Fernando Herrera released Bug-Buddy 2.20.1. In this version he added support for submitting crashreports to the GNOME Socorro server. The web frontend for this is available at: http://crash.gnome.org/. Note: it currently redirects to port 5000. However, I’ll change that soon to only allow access from normal port 80; port 5000 will be firewalled again.
This work is all very recent, it requires a bit of work. Stuff that needs doing (by Fernando, you or me):
- I quickly made the web frontend look more like a GNOME site. However, needs finishing.
- Finish up the installation instructions. Probably need to ask Fer to add the stuff he did.
- Add scripts to download the -debug packages for Fedora, see if they are linked against GTK+, or libglib in case of libs and store the symbols.
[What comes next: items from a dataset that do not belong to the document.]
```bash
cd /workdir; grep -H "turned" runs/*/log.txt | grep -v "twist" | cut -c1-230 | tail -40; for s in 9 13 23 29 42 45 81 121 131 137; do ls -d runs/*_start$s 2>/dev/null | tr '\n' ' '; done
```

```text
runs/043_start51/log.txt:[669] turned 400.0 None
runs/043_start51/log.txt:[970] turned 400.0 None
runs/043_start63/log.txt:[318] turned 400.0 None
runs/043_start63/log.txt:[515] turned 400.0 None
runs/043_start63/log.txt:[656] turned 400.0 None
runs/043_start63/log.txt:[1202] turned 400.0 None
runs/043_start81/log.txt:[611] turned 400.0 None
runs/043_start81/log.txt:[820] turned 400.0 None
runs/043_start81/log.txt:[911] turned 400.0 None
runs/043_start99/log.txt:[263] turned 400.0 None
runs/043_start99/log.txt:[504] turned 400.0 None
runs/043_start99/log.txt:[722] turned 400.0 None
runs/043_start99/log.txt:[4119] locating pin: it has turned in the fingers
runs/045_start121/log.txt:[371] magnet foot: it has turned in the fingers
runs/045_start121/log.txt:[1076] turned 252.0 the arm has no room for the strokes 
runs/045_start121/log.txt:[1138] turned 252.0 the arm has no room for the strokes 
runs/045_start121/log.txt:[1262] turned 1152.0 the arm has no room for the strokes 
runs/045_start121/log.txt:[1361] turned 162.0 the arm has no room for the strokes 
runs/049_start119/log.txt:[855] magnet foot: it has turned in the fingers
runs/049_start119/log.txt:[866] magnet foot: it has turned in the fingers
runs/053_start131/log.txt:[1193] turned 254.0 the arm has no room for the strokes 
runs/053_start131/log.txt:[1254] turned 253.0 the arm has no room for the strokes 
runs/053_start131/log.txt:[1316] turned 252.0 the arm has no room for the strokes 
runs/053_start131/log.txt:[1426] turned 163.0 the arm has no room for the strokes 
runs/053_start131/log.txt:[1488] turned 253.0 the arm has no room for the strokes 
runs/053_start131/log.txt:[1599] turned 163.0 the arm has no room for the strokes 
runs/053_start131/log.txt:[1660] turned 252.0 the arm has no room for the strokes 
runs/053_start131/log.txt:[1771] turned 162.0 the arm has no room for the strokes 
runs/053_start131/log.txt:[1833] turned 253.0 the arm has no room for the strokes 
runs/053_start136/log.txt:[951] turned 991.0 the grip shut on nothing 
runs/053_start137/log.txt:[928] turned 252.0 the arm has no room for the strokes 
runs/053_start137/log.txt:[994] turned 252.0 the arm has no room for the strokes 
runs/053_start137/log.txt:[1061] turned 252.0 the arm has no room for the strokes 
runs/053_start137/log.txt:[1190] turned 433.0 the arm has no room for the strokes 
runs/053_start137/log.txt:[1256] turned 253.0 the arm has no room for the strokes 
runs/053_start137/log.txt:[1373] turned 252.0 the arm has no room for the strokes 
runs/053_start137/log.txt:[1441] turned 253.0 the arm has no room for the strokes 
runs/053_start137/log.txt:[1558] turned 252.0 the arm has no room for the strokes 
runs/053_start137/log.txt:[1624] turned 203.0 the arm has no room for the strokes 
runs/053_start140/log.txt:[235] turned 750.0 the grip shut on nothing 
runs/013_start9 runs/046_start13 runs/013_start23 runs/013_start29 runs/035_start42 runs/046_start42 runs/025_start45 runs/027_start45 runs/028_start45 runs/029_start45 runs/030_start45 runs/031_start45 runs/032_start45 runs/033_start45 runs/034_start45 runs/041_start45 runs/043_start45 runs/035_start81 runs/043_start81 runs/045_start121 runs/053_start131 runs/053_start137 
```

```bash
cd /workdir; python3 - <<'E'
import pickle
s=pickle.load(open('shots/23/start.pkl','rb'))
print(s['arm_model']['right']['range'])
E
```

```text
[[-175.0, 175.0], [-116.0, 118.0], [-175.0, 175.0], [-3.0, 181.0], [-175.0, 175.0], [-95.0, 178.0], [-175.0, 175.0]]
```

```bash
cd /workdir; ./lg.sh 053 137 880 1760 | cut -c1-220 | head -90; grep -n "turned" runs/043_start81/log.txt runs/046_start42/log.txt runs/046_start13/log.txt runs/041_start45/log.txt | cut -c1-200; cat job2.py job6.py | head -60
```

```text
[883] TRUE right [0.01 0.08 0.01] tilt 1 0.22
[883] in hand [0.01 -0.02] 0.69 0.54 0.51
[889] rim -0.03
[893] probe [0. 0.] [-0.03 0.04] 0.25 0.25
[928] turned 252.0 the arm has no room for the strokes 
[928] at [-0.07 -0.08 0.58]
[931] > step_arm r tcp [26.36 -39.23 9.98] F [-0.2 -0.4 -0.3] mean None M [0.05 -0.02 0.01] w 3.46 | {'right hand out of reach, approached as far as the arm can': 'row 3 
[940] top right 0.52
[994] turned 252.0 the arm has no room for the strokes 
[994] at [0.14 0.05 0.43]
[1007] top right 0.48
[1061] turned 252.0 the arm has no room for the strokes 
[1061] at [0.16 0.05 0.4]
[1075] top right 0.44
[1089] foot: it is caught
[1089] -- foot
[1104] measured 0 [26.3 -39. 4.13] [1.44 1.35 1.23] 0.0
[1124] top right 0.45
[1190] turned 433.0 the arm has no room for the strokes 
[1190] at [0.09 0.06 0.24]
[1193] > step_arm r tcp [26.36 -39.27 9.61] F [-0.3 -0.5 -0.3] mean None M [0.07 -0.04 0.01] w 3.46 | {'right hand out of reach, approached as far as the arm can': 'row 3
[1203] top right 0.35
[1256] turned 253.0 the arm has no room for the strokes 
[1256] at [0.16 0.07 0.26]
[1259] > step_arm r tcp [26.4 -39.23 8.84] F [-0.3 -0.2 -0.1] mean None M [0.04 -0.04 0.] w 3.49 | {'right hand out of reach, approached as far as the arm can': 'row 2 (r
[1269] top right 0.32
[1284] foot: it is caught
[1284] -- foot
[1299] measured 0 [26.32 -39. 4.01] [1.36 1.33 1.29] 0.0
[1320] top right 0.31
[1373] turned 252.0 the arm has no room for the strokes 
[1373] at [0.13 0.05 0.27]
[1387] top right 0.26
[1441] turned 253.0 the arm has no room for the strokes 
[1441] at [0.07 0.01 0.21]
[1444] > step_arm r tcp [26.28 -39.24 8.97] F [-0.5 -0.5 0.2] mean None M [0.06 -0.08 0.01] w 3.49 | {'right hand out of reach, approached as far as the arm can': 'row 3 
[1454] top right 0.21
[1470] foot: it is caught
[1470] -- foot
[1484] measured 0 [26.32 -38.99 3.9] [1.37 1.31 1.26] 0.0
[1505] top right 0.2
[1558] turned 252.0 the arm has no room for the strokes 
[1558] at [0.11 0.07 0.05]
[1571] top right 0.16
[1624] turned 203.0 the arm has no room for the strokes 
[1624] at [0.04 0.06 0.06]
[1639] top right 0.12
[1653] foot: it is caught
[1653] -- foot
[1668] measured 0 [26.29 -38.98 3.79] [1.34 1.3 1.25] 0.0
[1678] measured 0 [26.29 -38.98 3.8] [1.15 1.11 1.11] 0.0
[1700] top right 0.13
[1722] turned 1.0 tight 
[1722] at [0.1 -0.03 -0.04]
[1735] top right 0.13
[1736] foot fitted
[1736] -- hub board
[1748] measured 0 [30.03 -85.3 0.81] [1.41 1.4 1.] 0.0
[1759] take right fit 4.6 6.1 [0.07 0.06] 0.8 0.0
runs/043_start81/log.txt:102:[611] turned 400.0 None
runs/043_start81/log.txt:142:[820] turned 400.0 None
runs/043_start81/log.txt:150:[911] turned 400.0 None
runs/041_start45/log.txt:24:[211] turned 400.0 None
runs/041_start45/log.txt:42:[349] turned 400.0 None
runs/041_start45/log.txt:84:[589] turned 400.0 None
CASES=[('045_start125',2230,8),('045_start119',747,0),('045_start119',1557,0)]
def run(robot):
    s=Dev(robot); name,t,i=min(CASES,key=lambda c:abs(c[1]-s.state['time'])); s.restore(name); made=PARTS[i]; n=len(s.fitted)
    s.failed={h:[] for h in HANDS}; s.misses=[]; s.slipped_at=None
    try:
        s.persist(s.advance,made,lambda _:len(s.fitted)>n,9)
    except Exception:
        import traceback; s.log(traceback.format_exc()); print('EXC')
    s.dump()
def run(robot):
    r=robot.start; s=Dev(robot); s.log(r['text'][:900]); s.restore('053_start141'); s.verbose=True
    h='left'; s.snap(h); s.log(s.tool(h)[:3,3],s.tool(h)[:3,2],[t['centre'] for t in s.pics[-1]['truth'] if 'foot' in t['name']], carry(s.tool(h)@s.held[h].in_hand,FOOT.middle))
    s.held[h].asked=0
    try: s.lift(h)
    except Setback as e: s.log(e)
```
Later goal is to expand for other distributions. However, ideally (when everything works well enough), it would be best if distributions could host their own server.
- Ensure everything will work well enough to allow distributions to host their own Socorro servers. This can be done already, but there aren’t even example scripts yet to parse -debug packages (AFAIK, maybe Fer has something).
- Somehow a crash report needs to be forwarded to GNOME Bugzilla. Hopefully Fer has an idea (mainly about how to determine a new crasher and ensure it was not reported already to Bugzilla)
Screenshot:
Because bug-buddy in 2.20 is activated as a GTK module, it will now see crashes from all GTK+ applications. This even if they do not link against libgnome. Ideally we should get these crashreports to the developers/maintainers of these apps. This is related to ensuring that when a server is run by a distribution we will still be able to see the crashreports. There should be something generic enough to either push the top crashers to a project or some kind of pull system (current web interface seems a bit simple).
Note: Fer added DWARF2 to Socorro/Breakpad. However, that was added by hacking in some GPL’d code. This cannot be merged upstream as they use some other license. The GNOME version of this is available as the socorro module in svn.gnome.org.
Since the availability of debug packages, people have requested Bug-Buddy to install them. However, with the loads of different package formats/frontends this wasn’t easy to solve (although work is being done to solve this). Further, the debug packages are usually very big in size. Really nice to have a better solution. Thanks Fer!